彼女はパニック障害を患い、同時に非定型うつ(新型うつと呼ばれる場合もある)を発症させ、僕に相談をするまで5年間も闘病生活を続けていた。

パニックについては大分回復し、予期不安(次はいつパニックになるだろうと不安になってしまうもの)も収まりつつある。

飲んでいる薬も減薬スケジュールを主治医と組み、カウンセリング等で本人の容態を見ながら進めていくという治療の過程を経て、今現在は苦しいながらも働いている。

しかし、彼女本人は自分の病状、とくに非定型うつについてはまったくといっていいほど理解していない。

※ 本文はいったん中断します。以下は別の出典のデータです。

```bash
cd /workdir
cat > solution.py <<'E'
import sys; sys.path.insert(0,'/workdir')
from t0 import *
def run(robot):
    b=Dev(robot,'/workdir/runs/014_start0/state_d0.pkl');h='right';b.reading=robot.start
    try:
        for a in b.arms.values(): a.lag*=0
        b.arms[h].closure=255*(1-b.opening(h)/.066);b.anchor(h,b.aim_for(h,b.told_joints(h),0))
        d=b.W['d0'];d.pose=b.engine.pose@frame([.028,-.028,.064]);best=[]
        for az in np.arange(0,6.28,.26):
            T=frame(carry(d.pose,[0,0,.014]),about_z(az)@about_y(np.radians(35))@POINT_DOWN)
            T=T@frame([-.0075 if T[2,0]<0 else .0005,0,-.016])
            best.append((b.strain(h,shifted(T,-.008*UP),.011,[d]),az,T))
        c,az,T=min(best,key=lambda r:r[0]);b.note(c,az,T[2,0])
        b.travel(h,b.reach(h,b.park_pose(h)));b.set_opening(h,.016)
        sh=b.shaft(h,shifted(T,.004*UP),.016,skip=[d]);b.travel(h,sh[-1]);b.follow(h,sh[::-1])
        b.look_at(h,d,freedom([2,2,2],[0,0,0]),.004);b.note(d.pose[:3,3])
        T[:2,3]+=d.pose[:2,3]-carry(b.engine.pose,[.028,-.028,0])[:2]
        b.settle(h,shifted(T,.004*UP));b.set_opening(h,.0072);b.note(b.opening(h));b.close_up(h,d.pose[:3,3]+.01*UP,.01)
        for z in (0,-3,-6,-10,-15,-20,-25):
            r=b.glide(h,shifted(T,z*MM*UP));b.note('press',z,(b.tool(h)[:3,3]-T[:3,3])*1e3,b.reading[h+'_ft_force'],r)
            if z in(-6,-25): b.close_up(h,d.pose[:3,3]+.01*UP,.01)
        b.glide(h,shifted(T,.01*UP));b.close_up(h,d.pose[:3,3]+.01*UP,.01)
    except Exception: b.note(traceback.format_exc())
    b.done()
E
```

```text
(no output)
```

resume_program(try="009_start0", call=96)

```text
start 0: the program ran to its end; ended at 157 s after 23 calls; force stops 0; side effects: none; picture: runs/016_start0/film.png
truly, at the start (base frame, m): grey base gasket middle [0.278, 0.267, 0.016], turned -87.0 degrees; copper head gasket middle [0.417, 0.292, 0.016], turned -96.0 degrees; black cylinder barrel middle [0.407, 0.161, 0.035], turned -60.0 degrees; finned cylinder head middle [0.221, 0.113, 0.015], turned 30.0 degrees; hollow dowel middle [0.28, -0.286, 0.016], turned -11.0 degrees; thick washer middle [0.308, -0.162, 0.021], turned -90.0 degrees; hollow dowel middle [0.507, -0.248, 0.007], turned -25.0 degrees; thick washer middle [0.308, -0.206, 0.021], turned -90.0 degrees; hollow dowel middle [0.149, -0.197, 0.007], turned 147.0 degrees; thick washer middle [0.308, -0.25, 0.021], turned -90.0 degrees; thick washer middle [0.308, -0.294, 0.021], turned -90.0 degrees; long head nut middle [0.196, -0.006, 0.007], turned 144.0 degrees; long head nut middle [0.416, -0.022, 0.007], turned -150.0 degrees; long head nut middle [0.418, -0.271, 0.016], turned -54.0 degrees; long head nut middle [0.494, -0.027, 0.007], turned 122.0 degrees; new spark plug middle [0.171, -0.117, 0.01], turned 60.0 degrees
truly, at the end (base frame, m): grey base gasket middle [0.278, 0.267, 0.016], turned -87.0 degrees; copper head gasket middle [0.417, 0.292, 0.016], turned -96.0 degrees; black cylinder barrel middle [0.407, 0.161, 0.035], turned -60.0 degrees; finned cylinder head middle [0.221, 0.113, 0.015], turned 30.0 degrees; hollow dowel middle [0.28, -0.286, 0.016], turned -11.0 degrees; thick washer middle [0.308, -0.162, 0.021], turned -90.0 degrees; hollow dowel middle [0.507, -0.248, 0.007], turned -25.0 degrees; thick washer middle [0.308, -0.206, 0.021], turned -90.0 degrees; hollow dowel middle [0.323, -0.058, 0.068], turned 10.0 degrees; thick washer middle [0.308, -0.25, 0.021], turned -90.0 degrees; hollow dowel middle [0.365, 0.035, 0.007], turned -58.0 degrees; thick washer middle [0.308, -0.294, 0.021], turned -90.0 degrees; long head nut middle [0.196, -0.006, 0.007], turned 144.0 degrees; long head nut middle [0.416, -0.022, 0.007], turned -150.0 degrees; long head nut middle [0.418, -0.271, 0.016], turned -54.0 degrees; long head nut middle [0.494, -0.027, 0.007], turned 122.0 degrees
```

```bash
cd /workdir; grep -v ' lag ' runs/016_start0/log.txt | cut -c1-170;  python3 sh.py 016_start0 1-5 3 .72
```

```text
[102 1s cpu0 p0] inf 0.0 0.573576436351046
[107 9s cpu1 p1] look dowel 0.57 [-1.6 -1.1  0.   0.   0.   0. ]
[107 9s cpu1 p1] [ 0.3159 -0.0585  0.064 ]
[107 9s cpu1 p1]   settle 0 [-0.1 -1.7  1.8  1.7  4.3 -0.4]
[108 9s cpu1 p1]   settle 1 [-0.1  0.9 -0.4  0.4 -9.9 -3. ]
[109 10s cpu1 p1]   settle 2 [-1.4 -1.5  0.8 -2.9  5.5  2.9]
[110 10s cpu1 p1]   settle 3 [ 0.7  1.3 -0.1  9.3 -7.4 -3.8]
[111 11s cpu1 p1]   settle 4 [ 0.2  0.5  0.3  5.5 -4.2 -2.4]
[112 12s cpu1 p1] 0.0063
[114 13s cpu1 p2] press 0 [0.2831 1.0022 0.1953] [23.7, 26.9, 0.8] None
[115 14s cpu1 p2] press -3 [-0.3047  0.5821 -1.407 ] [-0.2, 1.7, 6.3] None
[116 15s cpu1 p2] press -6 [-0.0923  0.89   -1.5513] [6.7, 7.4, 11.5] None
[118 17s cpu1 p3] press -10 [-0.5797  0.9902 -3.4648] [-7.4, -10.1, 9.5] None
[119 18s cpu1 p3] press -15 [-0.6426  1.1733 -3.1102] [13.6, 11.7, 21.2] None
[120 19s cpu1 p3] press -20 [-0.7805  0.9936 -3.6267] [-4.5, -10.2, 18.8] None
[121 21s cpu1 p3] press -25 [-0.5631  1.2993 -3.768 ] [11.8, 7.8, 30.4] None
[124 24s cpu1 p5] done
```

患者の病状や診断名、その病気の種類を、こと精神疾病においては本人がきちんと把握する必要性の議論はたびたび行われているが、少なくとも彼女は自分が「うつ」だということしか知らないし、そもそも「うつ」といわゆる「新型うつ」がどう違うのかも恐らくは理解していない。

このような状態では間違った認識を生み、自分自身で謂れのない思い込みへと発展し、考え方を捻じ曲げてしまいかねないと僕は思った。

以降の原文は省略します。